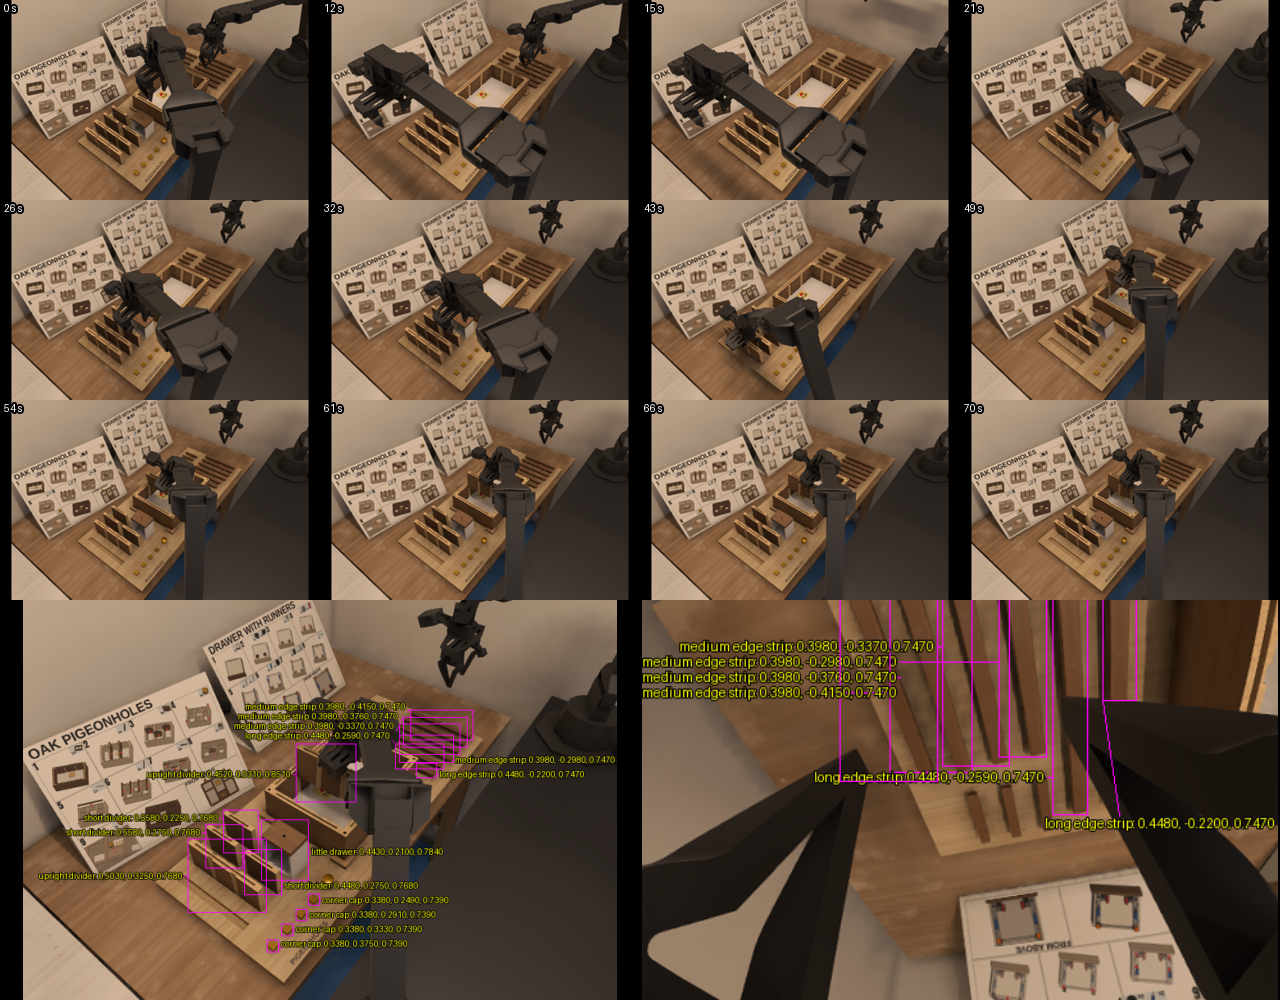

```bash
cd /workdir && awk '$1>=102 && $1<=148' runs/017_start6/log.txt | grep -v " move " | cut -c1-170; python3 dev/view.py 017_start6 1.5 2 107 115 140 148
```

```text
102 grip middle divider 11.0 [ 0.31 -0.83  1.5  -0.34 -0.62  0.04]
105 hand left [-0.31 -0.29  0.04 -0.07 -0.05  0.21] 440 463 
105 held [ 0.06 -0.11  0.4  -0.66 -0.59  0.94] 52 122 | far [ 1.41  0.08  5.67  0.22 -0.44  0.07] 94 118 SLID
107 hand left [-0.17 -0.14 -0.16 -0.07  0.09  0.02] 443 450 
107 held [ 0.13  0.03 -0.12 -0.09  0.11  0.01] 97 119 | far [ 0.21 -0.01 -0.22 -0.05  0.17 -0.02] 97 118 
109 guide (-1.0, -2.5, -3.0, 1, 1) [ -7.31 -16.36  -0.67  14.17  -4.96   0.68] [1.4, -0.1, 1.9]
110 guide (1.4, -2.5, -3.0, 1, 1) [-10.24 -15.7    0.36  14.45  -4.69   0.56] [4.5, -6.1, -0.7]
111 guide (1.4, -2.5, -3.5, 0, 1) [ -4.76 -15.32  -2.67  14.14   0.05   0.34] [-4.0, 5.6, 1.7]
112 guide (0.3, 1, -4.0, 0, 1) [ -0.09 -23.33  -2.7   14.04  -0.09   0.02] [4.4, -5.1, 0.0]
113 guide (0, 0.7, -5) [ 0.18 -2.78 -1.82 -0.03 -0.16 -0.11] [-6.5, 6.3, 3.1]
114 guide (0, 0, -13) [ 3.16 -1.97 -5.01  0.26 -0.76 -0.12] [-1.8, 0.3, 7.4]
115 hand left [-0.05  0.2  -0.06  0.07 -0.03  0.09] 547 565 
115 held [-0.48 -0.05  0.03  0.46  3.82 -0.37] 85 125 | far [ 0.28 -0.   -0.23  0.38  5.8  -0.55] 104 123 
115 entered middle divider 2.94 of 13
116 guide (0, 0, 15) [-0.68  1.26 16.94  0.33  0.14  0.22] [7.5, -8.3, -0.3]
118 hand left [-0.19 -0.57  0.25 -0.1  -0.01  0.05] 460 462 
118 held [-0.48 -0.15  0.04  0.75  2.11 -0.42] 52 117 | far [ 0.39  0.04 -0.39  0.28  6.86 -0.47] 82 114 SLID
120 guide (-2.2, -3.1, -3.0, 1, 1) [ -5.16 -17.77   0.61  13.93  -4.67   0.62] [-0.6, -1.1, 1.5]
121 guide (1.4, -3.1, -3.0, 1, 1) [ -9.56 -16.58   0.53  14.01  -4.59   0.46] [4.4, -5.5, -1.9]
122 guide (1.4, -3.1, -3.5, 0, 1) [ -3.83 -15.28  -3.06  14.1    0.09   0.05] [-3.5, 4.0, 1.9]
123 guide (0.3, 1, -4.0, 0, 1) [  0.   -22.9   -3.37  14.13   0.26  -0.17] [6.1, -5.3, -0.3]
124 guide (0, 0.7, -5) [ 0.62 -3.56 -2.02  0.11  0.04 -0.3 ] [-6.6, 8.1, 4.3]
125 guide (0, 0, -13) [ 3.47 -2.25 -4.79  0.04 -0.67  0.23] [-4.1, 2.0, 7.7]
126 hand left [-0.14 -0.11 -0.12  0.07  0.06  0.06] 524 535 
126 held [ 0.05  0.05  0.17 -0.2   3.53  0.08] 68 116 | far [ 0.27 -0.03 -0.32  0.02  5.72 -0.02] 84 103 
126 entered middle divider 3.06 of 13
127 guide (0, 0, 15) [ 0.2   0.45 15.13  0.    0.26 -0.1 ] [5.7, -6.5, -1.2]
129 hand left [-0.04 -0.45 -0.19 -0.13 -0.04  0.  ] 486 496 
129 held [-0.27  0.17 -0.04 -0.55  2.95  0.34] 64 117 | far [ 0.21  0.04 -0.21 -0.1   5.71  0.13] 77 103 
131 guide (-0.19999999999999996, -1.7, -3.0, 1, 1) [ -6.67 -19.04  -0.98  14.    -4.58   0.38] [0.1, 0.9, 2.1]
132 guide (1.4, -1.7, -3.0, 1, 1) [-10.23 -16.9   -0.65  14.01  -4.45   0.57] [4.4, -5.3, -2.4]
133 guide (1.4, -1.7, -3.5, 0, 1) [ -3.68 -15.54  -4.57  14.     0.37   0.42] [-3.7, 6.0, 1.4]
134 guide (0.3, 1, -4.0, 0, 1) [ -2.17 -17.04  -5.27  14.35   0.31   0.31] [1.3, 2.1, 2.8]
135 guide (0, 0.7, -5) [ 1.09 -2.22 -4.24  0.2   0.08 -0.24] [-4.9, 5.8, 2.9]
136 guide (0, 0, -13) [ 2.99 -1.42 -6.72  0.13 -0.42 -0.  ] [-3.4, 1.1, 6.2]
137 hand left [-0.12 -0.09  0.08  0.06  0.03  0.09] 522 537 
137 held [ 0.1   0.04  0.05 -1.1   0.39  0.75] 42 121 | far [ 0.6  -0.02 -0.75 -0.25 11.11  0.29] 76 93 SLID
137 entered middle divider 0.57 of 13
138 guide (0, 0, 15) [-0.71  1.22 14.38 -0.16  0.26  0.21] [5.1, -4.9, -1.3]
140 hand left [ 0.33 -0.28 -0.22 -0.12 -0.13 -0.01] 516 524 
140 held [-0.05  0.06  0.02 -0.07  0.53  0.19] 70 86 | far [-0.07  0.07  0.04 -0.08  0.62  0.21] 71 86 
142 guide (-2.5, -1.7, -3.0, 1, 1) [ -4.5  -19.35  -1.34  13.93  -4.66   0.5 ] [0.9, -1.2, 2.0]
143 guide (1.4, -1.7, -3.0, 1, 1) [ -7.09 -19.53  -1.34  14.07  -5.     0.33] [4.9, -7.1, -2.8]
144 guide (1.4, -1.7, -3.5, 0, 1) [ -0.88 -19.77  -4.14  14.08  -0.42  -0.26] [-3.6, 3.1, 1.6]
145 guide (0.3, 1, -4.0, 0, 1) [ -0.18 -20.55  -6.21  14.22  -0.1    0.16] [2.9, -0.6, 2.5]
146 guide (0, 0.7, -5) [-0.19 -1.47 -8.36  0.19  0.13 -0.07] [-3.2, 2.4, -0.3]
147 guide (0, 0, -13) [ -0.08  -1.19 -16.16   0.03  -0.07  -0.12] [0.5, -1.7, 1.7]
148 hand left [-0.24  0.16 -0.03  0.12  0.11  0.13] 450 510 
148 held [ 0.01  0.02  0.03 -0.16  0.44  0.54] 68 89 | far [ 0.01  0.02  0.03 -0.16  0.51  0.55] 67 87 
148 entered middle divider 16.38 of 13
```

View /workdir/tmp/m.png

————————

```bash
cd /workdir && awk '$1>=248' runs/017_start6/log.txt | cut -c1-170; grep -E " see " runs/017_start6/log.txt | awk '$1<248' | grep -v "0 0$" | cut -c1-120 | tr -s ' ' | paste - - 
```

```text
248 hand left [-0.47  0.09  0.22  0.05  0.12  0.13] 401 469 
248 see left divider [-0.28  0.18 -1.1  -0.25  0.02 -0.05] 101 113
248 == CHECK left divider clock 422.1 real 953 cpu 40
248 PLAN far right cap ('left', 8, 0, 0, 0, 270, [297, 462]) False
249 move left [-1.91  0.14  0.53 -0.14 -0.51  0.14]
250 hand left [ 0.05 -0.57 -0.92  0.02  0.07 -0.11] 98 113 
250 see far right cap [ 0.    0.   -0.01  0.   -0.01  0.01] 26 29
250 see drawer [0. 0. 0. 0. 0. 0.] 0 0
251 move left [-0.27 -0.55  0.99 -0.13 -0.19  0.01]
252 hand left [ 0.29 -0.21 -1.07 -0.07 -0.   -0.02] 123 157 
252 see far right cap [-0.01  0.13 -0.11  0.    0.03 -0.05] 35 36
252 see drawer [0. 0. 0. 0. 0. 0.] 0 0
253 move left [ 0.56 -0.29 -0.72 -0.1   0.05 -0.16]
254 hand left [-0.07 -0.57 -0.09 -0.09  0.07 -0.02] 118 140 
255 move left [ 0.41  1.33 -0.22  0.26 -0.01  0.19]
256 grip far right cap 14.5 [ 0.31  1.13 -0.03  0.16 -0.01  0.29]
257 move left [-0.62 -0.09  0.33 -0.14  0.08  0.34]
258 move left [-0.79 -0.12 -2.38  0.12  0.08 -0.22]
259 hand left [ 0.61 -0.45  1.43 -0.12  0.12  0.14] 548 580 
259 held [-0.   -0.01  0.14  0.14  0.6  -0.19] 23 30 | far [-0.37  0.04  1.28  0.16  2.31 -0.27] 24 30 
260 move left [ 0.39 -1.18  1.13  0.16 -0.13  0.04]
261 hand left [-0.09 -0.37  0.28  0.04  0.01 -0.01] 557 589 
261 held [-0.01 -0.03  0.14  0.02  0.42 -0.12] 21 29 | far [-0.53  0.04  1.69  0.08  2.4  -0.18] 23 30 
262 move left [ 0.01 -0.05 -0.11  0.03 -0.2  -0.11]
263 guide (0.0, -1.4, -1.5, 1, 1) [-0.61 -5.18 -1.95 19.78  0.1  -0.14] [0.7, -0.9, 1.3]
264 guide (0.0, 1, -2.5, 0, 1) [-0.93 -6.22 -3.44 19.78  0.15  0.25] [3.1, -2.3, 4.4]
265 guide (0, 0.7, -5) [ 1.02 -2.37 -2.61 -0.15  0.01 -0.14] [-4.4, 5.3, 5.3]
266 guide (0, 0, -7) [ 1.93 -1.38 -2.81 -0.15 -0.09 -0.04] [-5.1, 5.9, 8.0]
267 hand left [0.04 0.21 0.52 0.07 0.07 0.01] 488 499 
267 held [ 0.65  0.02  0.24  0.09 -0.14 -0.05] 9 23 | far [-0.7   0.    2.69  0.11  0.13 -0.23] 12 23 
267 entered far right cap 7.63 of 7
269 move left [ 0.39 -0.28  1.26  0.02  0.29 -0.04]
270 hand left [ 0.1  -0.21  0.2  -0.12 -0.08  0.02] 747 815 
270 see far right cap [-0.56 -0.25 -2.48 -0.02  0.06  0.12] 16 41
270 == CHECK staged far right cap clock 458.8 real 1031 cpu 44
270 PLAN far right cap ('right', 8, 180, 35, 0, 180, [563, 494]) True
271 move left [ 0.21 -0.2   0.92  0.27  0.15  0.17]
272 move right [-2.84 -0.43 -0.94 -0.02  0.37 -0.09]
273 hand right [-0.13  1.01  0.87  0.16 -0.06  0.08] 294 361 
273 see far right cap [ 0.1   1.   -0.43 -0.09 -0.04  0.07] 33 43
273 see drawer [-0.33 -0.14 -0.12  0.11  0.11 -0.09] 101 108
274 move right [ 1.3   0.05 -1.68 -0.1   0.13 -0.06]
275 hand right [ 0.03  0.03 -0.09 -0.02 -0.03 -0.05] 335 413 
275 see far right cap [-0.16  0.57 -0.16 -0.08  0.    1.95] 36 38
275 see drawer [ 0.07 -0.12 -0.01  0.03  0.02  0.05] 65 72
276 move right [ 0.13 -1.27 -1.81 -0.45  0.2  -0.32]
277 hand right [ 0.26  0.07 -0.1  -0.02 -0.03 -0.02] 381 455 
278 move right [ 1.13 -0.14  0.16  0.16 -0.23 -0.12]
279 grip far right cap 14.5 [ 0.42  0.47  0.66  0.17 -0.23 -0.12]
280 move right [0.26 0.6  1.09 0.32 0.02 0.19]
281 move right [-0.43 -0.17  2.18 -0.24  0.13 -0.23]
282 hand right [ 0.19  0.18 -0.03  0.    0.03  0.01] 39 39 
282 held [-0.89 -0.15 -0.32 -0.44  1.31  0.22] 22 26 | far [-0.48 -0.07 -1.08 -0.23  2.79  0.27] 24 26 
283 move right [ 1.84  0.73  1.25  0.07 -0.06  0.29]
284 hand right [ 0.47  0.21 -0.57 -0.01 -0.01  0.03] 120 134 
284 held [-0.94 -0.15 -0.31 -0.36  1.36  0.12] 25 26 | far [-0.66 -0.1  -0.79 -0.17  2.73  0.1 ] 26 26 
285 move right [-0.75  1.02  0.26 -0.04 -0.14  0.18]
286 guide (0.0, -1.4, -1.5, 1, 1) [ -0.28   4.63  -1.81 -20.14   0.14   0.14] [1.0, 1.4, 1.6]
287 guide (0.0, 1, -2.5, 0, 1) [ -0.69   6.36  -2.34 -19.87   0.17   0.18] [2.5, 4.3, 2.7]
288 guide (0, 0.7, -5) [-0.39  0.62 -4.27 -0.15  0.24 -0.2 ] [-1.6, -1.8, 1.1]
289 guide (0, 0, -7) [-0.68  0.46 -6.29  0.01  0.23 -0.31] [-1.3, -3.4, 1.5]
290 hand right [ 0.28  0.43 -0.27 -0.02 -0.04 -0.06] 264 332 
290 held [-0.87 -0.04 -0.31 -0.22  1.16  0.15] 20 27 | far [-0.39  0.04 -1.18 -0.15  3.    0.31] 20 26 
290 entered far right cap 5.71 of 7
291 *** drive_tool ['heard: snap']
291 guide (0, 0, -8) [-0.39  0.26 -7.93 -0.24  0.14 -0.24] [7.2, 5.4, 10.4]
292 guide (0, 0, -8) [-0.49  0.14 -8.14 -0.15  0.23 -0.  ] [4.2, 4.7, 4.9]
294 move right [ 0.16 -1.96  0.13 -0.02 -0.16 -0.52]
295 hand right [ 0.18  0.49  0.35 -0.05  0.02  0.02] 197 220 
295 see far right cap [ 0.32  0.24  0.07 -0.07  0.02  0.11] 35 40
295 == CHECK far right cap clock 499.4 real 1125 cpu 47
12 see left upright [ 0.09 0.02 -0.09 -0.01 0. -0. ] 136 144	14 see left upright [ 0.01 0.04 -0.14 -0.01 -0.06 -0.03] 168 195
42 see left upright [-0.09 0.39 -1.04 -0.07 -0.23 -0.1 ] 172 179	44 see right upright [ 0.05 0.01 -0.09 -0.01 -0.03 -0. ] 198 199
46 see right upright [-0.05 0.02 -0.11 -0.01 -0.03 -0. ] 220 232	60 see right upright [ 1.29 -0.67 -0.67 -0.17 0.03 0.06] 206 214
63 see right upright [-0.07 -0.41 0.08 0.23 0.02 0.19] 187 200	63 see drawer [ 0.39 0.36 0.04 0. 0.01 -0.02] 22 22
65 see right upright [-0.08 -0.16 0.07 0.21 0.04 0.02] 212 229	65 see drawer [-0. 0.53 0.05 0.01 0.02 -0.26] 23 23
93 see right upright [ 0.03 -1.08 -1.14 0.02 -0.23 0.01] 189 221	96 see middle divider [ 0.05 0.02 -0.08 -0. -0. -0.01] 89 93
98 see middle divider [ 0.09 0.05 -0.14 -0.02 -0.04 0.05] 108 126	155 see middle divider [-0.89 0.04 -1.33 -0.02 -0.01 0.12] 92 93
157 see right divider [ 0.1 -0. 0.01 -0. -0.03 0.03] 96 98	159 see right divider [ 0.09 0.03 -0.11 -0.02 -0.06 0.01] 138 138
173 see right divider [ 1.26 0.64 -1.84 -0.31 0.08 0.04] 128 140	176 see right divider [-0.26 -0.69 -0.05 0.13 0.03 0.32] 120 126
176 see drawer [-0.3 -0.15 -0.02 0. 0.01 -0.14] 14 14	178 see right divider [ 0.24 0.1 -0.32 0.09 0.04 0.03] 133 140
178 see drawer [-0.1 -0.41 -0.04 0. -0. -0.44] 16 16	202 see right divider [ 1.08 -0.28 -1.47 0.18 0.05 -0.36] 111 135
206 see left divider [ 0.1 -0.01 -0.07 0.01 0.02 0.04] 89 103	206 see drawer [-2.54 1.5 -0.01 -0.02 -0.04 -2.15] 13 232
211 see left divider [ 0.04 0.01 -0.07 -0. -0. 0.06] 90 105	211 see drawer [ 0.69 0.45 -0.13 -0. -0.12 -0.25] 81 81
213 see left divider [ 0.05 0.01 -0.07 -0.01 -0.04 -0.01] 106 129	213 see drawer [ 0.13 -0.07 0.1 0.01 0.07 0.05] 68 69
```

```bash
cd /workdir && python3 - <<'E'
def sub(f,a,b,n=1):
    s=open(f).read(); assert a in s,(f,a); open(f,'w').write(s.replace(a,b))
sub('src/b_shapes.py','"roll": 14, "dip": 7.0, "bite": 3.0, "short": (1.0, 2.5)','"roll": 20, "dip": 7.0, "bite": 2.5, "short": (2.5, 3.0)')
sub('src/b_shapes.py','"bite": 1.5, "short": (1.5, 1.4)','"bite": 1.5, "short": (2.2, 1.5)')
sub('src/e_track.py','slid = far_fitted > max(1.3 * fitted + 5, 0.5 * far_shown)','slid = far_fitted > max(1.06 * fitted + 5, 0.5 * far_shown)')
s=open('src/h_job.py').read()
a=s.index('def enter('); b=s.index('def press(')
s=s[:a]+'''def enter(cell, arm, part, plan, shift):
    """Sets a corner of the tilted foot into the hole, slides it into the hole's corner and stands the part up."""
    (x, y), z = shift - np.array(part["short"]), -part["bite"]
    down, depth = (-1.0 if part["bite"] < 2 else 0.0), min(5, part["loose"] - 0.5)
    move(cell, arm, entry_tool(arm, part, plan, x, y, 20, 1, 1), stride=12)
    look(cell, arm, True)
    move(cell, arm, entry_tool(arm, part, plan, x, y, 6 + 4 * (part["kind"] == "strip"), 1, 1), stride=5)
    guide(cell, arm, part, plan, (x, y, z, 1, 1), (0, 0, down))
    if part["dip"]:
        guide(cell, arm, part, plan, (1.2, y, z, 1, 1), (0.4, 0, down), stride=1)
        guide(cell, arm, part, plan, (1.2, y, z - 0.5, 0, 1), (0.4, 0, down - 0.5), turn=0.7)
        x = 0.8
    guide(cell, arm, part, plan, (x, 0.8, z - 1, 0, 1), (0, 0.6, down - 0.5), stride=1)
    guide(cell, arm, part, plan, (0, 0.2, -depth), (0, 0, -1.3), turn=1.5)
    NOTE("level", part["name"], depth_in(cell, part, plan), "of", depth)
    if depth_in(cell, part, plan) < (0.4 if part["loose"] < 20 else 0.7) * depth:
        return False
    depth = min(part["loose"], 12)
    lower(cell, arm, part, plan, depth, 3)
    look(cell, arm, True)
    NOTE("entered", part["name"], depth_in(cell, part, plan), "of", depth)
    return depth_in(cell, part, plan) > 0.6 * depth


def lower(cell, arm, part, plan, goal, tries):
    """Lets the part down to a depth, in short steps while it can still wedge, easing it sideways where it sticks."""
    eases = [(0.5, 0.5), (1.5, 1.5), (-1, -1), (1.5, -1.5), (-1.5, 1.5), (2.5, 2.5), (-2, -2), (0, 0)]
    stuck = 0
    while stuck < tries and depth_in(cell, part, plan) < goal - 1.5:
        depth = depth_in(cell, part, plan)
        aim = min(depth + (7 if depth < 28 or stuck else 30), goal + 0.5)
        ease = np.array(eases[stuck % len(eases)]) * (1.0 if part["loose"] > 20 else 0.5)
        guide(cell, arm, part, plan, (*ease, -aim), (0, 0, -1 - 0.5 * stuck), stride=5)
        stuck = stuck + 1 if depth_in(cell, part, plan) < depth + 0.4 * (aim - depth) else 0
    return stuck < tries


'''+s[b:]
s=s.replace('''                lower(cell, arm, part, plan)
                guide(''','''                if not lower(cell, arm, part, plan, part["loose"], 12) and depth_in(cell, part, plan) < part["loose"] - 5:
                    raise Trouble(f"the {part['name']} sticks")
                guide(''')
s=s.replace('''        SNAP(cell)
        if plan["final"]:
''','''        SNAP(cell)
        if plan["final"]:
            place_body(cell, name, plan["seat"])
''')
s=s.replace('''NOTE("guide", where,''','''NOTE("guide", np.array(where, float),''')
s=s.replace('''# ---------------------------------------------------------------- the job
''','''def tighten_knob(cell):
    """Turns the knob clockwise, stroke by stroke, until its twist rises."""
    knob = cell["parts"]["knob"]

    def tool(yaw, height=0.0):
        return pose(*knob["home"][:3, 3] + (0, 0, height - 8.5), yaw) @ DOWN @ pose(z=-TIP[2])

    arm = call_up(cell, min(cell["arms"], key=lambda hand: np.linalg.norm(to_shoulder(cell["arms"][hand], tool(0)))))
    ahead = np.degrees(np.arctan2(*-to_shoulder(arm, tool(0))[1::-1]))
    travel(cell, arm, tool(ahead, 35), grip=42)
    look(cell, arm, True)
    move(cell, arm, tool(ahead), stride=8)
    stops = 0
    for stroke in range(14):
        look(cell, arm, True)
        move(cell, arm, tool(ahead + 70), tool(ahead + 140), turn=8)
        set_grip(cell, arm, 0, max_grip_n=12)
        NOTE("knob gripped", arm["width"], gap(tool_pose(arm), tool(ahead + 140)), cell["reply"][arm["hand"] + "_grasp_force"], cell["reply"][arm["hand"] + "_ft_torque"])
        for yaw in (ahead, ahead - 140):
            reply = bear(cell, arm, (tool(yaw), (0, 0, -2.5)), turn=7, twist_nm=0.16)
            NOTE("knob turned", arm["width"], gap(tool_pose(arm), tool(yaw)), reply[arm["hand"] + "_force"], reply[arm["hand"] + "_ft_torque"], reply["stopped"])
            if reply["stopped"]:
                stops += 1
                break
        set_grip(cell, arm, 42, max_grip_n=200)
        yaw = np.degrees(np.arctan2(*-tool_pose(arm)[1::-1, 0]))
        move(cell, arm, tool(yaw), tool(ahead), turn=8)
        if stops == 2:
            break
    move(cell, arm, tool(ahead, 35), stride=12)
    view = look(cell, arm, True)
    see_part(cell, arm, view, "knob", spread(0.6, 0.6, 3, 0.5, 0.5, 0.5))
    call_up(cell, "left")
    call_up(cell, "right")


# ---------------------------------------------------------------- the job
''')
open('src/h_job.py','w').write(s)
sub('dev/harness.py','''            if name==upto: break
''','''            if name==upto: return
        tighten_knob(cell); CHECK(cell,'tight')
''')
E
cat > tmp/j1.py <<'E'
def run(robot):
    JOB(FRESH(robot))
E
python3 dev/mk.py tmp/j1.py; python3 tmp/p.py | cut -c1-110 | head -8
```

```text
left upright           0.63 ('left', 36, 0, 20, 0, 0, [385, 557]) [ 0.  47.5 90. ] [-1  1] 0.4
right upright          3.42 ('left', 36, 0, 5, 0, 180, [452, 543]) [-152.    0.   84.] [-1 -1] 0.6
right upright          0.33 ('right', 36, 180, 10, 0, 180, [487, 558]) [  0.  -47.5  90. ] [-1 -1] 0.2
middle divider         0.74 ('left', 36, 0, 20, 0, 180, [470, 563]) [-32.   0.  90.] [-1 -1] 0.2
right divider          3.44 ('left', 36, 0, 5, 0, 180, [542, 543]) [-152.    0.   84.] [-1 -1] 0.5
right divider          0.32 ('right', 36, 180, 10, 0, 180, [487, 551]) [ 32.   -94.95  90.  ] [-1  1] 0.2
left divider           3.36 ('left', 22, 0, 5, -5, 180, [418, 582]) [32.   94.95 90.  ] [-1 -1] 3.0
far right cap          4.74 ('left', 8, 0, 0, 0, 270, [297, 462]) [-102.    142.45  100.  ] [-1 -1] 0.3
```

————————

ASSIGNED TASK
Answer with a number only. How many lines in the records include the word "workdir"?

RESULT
4